In other words, nonfunctional concerns trade off against each other, and also against functional concerns! Time spent coding new features is time taken away from static analysis or testing or any other reliability-focused work, and vice-versa. It's also time taken away from profiling and optimisation, from refactoring and documentation, and so on. So in other words, it all helps. Software's value isn't a sum of independent parts. The parts are interdependent; what benefits one benefits all. Reliability can be deliberately constructed by applying specific reliability-focused tools, and hacking at code until it passes muster by these tools. But also, it can emerge from superior development processes that made it easier for programmers to build in reliability in the first place.

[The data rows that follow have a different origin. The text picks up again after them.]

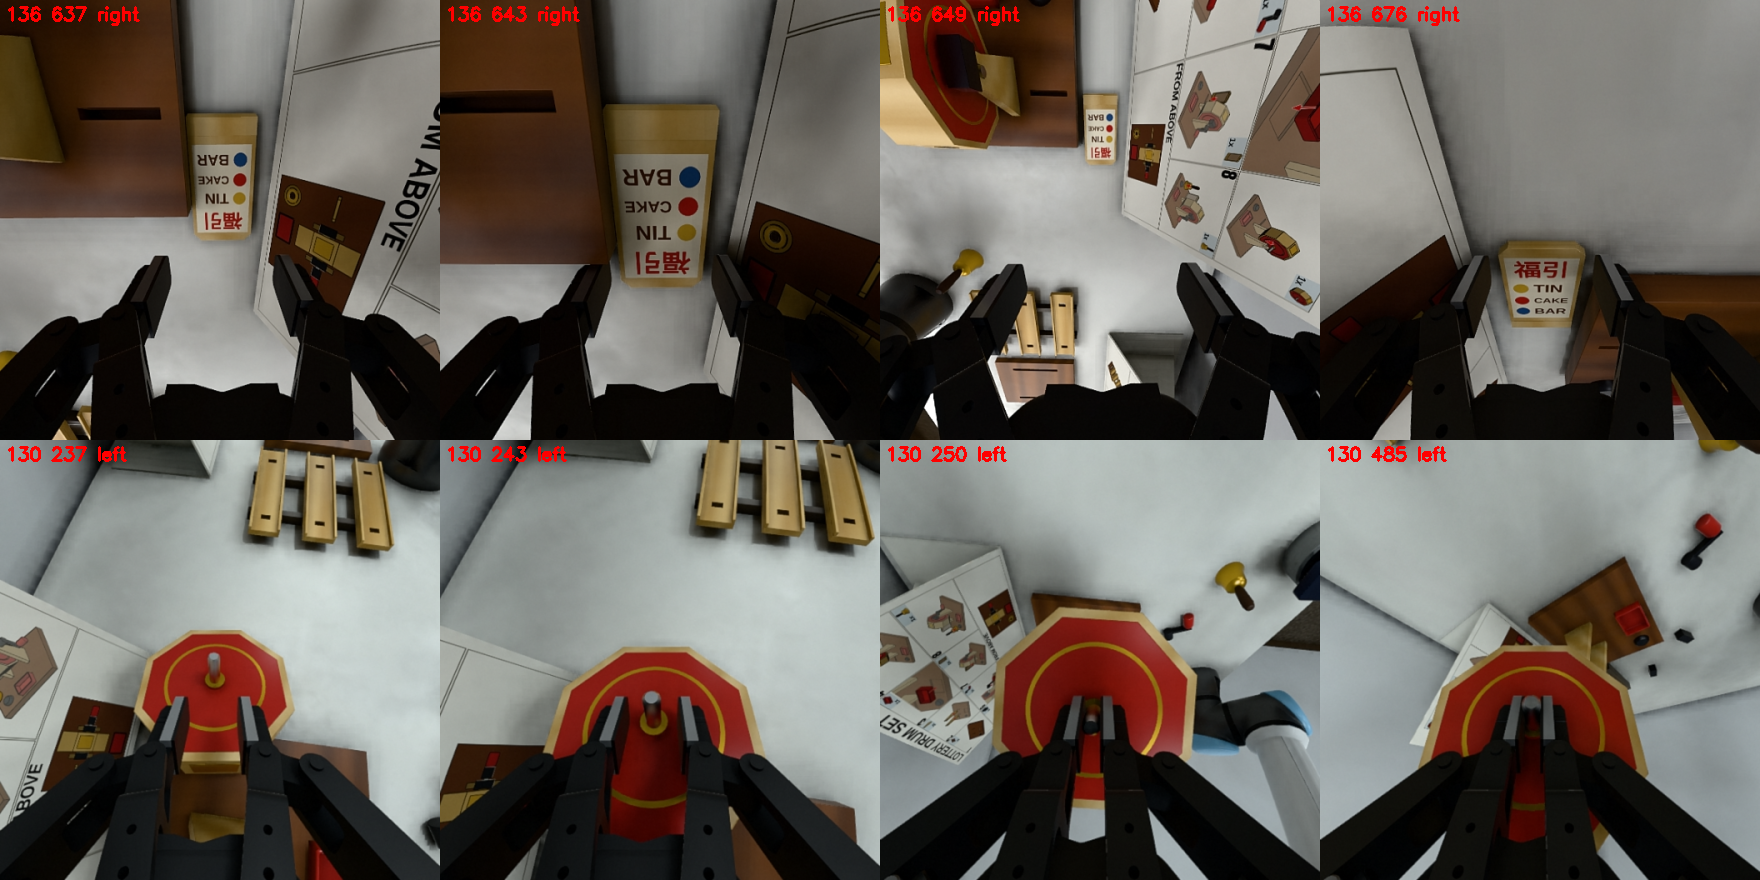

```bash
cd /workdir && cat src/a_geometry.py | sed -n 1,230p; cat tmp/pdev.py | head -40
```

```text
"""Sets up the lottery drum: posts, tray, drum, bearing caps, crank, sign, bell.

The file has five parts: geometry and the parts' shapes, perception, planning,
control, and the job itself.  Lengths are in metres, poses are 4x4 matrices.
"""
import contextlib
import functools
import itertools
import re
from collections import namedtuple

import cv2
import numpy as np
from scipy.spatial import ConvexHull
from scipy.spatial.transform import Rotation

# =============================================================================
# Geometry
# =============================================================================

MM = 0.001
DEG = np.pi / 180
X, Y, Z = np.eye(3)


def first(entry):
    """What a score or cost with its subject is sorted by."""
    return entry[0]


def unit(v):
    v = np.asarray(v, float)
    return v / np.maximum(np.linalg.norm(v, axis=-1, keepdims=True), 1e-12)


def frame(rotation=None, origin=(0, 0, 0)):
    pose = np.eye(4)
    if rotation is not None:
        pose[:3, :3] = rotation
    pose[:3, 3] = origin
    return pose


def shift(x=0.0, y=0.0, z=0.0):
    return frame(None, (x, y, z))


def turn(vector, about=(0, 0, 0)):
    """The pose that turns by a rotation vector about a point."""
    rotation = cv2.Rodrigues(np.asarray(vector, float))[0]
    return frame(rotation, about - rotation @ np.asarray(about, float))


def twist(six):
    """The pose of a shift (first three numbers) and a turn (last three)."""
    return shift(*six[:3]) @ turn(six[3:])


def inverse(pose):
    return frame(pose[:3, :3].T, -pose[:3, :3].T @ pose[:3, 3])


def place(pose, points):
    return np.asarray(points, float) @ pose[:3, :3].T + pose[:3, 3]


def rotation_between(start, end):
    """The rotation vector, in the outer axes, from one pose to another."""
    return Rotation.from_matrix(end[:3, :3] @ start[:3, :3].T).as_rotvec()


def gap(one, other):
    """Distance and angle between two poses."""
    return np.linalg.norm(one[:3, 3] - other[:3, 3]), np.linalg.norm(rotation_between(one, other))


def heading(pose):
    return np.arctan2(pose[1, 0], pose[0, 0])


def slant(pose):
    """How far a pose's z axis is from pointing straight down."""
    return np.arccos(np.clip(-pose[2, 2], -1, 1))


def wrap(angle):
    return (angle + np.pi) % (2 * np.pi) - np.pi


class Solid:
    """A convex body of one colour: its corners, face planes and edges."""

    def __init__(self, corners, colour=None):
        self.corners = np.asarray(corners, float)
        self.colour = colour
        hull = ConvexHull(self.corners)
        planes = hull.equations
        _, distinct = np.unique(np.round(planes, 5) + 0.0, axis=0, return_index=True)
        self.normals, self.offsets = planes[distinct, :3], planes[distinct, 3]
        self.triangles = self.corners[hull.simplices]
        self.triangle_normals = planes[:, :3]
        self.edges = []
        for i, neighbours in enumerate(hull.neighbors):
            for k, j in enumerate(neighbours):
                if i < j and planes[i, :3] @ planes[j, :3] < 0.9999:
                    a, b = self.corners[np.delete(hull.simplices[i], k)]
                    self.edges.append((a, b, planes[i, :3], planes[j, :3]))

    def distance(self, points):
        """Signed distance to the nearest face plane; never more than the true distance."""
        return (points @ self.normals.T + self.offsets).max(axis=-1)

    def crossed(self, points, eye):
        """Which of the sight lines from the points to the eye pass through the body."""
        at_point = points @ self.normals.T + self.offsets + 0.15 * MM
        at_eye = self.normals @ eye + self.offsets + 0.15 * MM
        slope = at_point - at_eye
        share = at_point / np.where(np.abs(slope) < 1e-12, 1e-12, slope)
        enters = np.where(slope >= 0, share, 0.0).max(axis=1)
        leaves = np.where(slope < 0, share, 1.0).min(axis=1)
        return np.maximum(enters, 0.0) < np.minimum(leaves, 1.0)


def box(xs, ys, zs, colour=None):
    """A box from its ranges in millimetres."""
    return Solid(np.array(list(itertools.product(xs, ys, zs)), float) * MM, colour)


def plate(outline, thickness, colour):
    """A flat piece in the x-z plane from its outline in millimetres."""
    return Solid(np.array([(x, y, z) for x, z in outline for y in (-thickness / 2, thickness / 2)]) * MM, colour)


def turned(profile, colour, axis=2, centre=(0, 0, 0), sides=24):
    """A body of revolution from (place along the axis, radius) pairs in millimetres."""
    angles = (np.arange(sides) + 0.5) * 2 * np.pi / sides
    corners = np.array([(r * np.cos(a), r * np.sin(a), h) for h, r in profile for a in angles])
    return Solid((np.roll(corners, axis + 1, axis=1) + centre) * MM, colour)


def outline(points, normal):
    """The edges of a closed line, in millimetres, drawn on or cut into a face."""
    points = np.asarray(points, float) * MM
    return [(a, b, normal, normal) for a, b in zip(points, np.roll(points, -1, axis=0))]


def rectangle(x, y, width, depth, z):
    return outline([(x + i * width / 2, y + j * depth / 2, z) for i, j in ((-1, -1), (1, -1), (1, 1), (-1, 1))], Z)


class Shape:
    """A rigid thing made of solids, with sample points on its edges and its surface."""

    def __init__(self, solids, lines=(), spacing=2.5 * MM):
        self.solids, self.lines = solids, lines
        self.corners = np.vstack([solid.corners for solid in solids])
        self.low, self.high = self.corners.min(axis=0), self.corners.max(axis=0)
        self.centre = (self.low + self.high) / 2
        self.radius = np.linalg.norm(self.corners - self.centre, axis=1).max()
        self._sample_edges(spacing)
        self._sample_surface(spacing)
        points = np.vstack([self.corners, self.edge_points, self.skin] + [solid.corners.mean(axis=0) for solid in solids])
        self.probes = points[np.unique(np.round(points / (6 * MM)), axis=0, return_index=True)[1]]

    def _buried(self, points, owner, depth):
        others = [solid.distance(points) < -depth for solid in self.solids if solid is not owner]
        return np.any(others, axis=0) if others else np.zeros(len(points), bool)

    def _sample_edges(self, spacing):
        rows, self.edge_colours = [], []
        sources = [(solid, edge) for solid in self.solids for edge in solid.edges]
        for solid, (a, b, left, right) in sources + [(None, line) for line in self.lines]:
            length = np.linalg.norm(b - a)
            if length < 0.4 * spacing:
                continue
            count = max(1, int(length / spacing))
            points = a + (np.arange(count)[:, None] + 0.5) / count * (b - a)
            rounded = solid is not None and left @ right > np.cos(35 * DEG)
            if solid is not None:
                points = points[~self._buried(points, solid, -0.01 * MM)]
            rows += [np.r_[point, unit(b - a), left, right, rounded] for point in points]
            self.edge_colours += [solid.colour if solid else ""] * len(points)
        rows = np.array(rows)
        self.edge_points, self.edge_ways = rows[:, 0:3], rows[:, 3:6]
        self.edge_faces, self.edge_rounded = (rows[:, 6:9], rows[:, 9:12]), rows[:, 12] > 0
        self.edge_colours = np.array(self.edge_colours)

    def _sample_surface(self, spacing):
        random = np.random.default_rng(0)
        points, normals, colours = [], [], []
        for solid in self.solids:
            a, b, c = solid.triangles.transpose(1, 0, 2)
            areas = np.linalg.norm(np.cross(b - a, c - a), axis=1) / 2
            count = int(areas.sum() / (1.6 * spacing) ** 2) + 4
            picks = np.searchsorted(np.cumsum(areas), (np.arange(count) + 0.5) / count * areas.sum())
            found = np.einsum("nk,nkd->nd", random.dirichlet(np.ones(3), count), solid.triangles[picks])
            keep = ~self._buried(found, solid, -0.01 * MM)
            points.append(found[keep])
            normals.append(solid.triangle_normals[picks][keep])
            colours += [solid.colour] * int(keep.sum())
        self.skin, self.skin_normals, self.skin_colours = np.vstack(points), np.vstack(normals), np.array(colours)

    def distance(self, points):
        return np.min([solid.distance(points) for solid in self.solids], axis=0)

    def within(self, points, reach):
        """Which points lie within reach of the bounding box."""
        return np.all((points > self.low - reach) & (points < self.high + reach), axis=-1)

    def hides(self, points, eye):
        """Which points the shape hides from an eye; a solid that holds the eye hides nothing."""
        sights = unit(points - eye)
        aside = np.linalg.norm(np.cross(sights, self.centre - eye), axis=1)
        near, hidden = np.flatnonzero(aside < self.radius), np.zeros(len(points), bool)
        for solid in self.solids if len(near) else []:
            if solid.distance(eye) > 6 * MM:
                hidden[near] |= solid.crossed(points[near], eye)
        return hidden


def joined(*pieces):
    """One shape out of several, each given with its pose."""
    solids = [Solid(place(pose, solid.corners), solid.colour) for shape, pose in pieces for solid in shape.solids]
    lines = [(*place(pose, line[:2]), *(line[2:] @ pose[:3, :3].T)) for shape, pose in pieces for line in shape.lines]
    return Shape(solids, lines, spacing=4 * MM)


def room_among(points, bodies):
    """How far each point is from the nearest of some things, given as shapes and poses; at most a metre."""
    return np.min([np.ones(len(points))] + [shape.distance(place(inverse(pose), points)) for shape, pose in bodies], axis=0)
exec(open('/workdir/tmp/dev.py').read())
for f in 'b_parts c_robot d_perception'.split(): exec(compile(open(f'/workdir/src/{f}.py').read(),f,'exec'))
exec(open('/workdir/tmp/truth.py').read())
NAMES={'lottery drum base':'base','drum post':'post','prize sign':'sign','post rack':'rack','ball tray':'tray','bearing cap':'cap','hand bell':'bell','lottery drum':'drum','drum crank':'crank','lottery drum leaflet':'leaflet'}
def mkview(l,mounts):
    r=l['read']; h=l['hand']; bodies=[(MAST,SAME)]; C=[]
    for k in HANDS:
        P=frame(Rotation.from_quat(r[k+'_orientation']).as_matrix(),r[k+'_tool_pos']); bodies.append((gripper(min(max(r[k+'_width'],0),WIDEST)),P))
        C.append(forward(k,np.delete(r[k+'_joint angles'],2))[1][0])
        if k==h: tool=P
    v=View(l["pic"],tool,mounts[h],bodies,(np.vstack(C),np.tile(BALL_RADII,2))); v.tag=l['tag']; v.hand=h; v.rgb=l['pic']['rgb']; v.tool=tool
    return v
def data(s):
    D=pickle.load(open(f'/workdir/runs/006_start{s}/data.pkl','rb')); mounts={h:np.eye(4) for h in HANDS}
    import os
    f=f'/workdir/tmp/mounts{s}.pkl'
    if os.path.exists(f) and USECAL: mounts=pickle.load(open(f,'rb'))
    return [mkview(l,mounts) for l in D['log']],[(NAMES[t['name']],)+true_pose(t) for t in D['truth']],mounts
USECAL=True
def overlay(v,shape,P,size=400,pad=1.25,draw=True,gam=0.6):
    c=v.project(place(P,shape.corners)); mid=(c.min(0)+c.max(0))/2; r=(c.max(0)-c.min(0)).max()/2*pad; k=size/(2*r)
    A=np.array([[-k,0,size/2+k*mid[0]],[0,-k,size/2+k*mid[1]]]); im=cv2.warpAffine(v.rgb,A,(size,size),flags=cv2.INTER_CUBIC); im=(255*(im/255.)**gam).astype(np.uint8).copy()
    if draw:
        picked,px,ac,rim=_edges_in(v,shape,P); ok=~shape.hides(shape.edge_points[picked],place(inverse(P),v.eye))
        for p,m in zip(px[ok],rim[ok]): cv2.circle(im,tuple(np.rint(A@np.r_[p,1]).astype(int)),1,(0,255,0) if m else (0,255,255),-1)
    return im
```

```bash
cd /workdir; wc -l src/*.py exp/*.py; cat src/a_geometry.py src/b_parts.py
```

Now let me lament my own position. In the research world, only a relatively narrow selection of approaches get any funding. Reliability is a perennially hot topic. It's unquestionedly considered sound research motivation to trot out lines about the importance of reliable cars or reliable trains or reliable nuclear power plants. Similarly, it's routine to trot out analogies with civil engineering, bridge-building and the like. Reliability is important, for sure. But thinking holistically, that doesn't mean we have to attack these problems by building tools with the narrow remit of making sure nothing bad happens in whatever code they're given. Improving all parts of the development process can contribute to these goals, and have untold other economic benefits in the process. Too many researchers' mission statements list reliable software as top priority. But reliability is just a means to economic (or “value”) gain. Hardly any researchers will say their goals are “quality software”, or “functioning software”, or “economical software development”. Why not?

A senior researcher here in Oxford recently pitched his work (to industrial visitors) by saying that verification is ensuring that “nothing happens”. I hope that was a gross simplification for pitching purposes, because we can do a lot better than that.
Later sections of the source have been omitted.